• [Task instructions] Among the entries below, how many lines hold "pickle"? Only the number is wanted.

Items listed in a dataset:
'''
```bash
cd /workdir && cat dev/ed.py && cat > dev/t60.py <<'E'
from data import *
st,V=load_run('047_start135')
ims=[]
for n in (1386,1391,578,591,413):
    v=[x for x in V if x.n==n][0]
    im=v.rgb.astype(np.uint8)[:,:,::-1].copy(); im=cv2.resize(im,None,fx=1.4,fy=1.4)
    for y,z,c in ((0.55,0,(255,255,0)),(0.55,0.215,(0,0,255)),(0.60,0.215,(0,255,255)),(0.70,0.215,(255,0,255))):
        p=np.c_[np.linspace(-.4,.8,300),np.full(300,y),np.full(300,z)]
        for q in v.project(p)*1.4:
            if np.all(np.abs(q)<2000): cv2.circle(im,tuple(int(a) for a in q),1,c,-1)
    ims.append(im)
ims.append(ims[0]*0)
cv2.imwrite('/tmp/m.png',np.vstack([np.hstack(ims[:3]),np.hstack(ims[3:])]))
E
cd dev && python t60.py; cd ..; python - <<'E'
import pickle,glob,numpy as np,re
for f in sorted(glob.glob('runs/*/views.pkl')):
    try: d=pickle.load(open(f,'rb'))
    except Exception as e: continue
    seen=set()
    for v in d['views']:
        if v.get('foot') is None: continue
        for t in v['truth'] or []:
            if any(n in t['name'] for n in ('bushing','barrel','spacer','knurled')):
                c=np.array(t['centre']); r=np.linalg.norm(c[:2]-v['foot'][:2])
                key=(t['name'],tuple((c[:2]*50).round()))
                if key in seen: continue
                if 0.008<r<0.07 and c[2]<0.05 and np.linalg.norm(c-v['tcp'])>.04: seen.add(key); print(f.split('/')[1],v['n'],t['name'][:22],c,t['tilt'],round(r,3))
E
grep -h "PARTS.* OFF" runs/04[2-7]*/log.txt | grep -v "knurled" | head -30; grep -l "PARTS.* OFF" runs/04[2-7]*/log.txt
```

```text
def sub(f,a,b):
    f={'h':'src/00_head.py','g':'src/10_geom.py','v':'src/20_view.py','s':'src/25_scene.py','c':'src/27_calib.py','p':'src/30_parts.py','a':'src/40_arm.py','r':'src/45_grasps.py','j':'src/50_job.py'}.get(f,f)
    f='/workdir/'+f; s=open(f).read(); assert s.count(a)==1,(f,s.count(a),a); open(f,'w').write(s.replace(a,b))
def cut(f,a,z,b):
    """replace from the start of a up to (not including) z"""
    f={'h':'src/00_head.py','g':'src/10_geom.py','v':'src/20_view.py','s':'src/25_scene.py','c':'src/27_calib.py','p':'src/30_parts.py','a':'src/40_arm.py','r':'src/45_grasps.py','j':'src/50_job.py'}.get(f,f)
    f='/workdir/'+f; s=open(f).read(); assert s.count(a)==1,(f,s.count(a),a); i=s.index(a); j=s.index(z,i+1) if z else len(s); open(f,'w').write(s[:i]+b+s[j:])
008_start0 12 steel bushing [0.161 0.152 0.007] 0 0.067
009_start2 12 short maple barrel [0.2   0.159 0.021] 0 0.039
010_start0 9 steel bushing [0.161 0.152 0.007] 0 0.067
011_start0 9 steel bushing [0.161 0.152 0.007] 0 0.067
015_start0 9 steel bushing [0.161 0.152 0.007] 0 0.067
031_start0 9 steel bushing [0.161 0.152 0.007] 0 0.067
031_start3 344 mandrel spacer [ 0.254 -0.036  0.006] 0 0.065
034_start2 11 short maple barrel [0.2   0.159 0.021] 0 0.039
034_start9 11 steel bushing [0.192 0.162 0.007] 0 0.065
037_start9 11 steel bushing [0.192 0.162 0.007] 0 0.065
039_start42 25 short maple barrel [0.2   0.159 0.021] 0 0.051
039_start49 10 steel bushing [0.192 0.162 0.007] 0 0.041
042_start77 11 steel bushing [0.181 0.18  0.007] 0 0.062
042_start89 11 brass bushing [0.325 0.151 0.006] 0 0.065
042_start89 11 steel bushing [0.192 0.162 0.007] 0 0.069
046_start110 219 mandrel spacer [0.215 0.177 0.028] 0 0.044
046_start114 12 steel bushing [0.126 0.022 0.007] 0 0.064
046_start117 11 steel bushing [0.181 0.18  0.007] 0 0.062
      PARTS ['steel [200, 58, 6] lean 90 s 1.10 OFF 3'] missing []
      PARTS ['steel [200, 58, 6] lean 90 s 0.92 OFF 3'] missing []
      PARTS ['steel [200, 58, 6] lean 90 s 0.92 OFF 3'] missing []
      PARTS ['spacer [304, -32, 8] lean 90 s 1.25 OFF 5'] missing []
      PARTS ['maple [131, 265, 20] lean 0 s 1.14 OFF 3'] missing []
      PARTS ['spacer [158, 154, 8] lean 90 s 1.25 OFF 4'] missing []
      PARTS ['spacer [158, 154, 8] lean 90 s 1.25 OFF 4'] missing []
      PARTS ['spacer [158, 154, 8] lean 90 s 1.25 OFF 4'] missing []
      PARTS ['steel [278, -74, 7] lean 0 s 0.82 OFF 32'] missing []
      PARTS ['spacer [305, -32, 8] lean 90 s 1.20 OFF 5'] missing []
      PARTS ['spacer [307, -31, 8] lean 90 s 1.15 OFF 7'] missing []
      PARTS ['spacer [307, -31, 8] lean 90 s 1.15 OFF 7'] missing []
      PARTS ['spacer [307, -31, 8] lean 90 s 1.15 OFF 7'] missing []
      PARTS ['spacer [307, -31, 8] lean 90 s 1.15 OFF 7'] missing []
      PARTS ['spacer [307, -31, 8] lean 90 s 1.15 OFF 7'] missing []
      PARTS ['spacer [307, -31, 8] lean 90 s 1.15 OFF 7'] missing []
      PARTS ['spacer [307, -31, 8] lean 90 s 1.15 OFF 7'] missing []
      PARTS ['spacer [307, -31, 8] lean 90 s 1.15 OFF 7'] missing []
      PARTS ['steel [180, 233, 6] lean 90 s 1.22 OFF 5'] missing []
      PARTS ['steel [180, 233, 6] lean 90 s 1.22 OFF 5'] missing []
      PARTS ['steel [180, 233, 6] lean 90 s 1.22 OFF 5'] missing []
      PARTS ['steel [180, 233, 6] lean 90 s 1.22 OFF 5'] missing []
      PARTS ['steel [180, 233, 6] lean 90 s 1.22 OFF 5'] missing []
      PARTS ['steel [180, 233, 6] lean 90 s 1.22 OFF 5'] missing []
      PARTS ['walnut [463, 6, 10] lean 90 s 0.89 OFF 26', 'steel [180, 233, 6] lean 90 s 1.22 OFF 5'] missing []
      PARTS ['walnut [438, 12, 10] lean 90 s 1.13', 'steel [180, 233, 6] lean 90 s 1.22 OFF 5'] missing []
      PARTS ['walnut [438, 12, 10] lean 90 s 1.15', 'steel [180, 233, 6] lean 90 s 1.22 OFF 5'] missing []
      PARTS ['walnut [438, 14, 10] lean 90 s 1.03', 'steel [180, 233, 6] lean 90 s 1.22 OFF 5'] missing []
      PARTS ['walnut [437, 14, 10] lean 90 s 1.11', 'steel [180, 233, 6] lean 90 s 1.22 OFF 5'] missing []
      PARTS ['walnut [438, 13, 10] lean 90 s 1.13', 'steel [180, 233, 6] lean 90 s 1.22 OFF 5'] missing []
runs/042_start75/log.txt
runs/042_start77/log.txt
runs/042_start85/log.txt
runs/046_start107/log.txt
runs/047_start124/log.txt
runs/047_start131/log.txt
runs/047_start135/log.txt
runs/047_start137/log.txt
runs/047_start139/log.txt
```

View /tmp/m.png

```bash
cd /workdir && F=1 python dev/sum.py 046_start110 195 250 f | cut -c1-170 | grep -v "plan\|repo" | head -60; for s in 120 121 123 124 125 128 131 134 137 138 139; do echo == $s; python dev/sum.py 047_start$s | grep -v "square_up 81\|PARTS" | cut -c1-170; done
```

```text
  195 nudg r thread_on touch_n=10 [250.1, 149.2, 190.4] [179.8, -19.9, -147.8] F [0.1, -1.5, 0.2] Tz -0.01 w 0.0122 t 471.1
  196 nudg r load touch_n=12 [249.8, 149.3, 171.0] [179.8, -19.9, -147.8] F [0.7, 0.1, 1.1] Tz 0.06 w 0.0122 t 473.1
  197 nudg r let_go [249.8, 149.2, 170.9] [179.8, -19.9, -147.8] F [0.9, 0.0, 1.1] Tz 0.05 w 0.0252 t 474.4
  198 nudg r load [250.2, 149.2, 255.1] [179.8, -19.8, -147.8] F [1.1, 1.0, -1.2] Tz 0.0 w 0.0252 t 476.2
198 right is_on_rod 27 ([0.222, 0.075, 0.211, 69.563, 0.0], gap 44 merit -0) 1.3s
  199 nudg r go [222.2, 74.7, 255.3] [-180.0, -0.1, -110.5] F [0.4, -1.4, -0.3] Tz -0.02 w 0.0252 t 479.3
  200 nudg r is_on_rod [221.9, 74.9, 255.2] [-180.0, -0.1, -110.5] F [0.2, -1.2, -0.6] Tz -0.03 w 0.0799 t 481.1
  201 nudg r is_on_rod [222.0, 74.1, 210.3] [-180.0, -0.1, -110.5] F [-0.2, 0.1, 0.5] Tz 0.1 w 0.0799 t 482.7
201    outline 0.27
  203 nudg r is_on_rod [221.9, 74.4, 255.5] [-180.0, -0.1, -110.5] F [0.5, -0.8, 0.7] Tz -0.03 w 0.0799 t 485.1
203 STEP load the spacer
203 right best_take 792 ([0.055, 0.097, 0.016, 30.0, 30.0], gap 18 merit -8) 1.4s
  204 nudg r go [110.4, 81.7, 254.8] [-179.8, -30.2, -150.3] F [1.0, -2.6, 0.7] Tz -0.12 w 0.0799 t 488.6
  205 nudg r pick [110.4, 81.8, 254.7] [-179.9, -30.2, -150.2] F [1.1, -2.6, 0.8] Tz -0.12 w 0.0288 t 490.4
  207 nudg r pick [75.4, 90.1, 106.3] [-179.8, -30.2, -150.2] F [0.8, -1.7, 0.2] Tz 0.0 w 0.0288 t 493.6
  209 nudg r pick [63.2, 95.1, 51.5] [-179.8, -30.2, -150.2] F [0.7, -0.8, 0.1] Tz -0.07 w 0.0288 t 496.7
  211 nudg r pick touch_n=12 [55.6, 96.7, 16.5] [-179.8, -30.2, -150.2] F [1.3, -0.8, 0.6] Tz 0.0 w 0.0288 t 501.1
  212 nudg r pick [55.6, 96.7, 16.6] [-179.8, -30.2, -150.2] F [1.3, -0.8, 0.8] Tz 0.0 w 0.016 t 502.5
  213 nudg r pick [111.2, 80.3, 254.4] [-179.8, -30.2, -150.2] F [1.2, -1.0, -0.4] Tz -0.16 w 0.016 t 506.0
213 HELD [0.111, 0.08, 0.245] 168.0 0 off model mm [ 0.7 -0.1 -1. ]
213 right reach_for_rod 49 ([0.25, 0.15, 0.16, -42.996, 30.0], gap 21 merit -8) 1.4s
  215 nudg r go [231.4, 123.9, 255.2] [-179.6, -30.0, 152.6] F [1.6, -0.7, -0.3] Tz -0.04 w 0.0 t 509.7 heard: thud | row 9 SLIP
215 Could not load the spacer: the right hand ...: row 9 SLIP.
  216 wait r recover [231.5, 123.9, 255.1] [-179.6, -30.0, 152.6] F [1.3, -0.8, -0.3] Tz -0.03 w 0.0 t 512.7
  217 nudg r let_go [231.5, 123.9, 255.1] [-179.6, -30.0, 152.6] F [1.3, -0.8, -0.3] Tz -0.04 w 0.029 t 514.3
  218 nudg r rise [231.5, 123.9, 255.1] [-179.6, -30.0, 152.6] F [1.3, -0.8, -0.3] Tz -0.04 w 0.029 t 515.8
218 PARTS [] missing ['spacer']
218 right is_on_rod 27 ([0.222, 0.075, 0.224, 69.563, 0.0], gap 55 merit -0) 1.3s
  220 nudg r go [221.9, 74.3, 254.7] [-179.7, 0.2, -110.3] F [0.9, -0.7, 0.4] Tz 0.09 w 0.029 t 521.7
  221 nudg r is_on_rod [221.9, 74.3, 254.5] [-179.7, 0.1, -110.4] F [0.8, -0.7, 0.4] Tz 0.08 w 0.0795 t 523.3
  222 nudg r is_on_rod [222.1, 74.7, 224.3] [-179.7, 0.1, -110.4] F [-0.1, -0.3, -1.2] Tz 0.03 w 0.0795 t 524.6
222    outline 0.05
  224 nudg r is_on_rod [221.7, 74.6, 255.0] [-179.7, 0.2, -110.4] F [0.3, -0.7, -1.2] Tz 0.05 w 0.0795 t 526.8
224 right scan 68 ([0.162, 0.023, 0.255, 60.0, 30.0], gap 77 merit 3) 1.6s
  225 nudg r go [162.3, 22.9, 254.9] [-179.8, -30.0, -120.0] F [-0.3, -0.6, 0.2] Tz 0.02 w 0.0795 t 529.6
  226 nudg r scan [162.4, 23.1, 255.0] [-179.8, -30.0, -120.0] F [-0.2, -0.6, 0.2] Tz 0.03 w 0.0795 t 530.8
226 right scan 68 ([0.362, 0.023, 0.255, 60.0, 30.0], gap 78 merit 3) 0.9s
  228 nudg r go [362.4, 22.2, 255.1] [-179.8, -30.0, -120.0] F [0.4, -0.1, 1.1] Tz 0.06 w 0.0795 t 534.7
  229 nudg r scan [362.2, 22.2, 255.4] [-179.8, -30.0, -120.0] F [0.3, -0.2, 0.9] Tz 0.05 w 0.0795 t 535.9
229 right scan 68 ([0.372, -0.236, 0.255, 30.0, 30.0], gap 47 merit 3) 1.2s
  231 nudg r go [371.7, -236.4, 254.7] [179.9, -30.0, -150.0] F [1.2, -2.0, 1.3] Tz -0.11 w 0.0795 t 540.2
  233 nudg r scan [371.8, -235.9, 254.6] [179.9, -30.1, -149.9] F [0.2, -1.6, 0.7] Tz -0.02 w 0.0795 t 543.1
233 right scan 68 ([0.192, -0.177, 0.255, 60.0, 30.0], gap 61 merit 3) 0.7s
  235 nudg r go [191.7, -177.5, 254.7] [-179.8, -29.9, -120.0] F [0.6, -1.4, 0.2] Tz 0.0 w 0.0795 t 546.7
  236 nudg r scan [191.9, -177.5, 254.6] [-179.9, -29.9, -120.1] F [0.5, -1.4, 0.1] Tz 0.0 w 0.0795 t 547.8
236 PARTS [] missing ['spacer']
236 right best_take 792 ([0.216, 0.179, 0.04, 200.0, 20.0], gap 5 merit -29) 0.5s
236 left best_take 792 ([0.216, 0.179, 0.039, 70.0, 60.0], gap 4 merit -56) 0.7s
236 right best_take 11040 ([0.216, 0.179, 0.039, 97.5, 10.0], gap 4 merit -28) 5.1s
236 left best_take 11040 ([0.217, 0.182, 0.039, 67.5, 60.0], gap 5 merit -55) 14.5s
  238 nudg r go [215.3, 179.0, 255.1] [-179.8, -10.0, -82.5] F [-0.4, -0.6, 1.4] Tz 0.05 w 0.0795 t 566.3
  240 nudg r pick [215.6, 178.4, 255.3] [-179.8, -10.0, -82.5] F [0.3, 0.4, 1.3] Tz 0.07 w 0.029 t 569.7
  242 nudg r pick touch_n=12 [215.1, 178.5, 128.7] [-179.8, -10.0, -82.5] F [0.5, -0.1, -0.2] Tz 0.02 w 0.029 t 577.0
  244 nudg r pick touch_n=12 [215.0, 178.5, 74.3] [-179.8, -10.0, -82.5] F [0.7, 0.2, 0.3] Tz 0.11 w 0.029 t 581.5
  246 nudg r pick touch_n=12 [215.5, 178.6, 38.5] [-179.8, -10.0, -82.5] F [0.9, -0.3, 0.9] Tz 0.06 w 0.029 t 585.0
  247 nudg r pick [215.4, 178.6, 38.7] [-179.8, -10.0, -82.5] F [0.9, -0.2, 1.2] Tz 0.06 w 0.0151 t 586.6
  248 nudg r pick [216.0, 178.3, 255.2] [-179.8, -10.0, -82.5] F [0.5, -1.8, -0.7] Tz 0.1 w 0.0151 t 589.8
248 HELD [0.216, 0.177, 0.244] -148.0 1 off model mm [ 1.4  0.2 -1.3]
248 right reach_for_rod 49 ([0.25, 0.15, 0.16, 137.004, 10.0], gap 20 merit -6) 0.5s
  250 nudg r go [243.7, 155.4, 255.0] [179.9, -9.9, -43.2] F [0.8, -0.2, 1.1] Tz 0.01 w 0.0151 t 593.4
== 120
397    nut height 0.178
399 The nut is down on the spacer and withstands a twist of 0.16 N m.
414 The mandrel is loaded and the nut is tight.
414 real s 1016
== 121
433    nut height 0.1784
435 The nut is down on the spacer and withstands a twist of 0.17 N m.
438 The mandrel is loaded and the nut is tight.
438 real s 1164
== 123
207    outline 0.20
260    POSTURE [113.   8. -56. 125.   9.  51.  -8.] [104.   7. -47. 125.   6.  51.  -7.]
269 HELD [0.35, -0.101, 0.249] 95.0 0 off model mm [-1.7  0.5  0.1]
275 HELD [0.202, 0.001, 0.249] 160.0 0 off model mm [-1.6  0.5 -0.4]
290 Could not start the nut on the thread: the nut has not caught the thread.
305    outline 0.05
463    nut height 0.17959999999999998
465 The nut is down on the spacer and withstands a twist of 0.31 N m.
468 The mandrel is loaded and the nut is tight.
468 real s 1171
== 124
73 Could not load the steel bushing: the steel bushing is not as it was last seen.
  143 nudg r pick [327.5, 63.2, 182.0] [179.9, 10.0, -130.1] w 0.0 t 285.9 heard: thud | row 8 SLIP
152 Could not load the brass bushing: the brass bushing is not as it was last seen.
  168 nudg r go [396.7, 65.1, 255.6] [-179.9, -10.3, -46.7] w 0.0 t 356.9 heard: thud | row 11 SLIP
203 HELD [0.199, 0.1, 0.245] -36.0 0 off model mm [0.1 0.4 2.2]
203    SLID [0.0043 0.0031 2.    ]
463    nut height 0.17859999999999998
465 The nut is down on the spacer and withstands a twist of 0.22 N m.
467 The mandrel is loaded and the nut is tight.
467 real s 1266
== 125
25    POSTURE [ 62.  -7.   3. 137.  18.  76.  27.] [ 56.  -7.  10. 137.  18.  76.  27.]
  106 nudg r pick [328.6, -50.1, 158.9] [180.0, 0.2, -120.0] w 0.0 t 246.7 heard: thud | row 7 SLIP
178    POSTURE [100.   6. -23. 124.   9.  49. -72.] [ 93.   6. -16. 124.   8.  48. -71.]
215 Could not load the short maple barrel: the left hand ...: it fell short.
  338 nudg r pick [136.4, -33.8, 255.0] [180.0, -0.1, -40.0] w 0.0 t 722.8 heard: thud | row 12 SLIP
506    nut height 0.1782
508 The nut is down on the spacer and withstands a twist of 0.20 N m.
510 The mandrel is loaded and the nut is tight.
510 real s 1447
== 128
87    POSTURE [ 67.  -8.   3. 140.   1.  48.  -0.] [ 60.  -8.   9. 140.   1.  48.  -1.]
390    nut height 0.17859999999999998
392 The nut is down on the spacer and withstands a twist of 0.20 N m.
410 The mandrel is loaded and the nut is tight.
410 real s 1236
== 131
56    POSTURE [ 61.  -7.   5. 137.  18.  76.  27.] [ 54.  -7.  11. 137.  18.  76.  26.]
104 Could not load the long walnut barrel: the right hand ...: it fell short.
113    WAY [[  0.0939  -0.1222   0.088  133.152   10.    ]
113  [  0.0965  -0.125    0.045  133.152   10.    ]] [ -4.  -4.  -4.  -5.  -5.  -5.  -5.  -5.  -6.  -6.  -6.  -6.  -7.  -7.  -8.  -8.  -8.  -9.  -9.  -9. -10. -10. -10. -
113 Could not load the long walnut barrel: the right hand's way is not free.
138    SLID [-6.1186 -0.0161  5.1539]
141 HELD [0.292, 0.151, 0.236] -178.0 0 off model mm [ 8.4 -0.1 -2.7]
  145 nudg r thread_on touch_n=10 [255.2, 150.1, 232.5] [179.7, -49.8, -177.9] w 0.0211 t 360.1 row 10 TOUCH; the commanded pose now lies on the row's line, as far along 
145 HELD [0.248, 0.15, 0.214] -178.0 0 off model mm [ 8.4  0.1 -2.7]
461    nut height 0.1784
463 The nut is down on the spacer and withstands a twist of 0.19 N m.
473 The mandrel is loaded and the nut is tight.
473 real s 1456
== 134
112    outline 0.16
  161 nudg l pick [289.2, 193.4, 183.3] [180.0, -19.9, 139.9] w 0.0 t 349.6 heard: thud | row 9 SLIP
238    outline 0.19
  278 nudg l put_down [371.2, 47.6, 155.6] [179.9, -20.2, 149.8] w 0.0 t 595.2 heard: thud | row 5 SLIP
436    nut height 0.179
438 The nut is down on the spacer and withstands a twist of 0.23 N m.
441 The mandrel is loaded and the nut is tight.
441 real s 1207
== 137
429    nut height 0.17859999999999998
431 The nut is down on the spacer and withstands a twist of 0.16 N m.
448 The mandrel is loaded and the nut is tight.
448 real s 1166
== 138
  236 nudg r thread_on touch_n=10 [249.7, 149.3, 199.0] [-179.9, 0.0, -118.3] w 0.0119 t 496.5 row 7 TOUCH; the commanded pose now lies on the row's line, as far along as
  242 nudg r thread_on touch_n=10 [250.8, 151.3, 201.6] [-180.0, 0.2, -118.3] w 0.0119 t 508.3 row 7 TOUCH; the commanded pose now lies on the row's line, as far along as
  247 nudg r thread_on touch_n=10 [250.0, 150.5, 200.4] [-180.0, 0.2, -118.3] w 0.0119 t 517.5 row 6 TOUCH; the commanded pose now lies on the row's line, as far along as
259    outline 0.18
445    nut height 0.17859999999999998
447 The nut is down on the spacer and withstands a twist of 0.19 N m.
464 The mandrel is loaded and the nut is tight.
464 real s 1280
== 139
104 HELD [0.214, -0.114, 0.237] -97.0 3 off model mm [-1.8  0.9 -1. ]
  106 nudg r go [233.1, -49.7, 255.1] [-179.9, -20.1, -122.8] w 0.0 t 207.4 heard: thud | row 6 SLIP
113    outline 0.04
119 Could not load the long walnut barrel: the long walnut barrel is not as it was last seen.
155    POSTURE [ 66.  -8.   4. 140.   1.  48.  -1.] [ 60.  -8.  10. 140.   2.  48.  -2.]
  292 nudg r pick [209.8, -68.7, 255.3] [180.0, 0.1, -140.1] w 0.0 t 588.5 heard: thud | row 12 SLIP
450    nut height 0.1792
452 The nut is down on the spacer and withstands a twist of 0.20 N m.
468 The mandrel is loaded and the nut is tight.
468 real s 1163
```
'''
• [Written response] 2